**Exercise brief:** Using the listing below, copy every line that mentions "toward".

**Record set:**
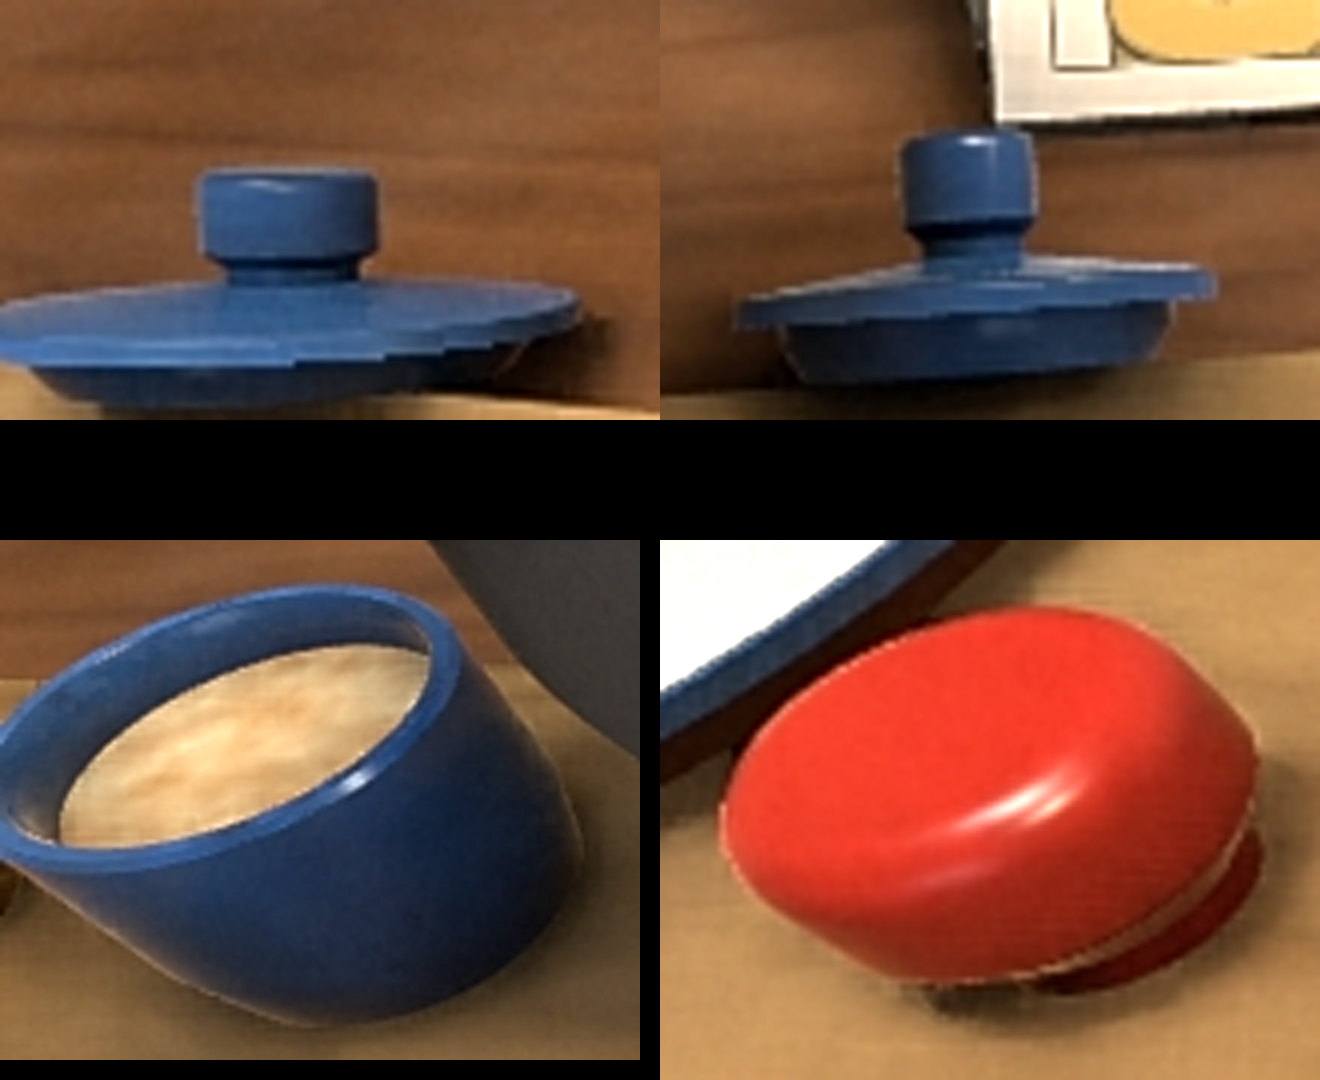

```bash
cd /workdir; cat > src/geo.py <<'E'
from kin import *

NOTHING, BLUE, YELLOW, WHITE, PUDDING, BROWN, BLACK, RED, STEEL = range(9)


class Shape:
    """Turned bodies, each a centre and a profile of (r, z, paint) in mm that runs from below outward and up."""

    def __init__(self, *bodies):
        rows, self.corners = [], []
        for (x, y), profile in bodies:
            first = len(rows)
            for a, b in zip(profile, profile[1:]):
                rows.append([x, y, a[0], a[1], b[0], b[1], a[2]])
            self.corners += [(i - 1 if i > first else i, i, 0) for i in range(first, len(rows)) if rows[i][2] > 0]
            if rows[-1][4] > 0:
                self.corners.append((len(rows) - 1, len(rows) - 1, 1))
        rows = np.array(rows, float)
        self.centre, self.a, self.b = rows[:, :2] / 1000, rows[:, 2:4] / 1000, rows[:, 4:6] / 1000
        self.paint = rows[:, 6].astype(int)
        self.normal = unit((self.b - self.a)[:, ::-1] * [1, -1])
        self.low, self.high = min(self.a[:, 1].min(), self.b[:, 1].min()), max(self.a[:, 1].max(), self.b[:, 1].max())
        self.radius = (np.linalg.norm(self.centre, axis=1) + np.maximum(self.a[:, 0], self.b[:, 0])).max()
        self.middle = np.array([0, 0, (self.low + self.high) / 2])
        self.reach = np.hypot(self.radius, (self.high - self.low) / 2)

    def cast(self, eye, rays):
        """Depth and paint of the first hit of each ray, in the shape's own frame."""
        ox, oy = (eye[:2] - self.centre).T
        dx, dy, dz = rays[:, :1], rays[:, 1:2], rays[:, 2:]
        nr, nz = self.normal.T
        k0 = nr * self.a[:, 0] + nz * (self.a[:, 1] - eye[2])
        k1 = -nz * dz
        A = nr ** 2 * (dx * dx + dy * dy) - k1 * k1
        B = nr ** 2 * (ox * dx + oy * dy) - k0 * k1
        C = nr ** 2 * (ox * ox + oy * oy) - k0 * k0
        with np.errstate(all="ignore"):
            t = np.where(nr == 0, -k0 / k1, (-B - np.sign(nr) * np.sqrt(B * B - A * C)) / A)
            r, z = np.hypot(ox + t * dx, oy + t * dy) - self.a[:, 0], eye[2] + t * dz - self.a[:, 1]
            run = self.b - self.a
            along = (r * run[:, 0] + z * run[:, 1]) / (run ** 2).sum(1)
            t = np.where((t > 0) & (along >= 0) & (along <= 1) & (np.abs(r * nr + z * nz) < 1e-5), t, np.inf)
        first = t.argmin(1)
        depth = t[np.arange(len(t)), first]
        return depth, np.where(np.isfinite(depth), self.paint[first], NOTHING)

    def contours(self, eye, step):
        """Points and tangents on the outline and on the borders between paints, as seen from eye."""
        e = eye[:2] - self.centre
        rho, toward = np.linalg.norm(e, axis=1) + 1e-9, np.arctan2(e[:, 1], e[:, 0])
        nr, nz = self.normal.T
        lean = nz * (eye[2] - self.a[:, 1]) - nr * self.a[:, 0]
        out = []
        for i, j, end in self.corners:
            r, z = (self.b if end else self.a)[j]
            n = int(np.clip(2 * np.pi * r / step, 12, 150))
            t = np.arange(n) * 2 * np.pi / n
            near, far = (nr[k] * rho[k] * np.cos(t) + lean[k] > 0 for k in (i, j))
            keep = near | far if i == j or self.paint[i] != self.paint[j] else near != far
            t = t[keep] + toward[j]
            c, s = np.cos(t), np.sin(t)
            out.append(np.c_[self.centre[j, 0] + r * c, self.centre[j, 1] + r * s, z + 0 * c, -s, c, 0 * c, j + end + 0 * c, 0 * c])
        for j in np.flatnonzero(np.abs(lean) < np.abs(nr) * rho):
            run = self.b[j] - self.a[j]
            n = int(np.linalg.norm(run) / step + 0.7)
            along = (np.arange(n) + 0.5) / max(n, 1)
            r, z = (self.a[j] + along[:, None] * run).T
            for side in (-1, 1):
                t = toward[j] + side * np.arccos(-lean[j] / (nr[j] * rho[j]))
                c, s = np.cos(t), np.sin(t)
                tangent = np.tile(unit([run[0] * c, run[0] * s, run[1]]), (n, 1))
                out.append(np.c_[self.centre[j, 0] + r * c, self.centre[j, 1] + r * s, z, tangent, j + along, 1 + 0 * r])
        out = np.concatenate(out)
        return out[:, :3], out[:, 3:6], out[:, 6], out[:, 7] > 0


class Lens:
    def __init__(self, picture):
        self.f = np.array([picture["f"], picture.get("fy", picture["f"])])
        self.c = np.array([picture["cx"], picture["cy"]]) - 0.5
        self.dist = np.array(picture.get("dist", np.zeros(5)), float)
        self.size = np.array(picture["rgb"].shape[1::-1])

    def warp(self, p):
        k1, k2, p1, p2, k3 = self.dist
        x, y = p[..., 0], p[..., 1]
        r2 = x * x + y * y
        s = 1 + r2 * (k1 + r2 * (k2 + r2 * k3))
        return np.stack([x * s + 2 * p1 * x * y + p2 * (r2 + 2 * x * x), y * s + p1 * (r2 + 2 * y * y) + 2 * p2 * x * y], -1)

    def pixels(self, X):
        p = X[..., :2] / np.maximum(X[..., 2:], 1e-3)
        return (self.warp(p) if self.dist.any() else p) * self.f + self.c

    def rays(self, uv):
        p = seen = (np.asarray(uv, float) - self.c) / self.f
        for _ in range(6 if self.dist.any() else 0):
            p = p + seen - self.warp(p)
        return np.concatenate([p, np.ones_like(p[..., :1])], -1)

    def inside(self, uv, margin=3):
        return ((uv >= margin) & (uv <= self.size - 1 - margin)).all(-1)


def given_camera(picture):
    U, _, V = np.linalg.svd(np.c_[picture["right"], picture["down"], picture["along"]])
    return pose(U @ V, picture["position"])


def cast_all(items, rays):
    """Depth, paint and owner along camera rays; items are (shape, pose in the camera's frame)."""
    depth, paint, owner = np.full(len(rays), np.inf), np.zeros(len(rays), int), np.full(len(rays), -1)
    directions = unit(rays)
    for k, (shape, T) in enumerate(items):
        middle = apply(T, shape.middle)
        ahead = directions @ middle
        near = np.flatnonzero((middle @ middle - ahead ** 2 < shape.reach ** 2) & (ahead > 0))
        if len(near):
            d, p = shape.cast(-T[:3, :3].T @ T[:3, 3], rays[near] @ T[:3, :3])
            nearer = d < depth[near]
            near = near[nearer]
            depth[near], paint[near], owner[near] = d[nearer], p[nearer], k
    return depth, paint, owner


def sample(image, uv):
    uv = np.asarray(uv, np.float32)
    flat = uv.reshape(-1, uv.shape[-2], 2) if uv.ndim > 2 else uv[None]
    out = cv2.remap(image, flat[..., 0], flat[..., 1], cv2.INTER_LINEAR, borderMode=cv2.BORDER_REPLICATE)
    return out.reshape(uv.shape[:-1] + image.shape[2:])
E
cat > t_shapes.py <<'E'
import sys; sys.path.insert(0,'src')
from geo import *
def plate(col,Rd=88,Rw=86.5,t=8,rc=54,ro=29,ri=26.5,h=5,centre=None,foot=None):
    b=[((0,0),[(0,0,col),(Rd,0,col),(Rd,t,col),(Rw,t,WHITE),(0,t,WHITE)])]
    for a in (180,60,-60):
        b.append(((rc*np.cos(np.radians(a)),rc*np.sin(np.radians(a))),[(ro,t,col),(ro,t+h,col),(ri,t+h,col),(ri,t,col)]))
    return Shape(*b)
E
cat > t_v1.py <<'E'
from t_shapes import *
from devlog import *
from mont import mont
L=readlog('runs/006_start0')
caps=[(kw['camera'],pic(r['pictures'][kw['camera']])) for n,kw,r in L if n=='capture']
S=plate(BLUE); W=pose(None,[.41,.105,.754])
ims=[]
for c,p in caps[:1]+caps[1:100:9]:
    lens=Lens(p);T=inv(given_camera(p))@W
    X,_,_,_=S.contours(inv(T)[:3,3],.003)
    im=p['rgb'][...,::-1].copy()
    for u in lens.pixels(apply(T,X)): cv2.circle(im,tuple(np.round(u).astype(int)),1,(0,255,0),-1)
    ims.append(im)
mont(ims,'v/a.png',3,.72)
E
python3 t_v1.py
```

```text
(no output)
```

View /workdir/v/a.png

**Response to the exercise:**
        rho, toward = np.linalg.norm(e, axis=1) + 1e-9, np.arctan2(e[:, 1], e[:, 0])
            t = t[keep] + toward[j]
                t = toward[j] + side * np.arccos(-lean[j] / (nr[j] * rho[j]))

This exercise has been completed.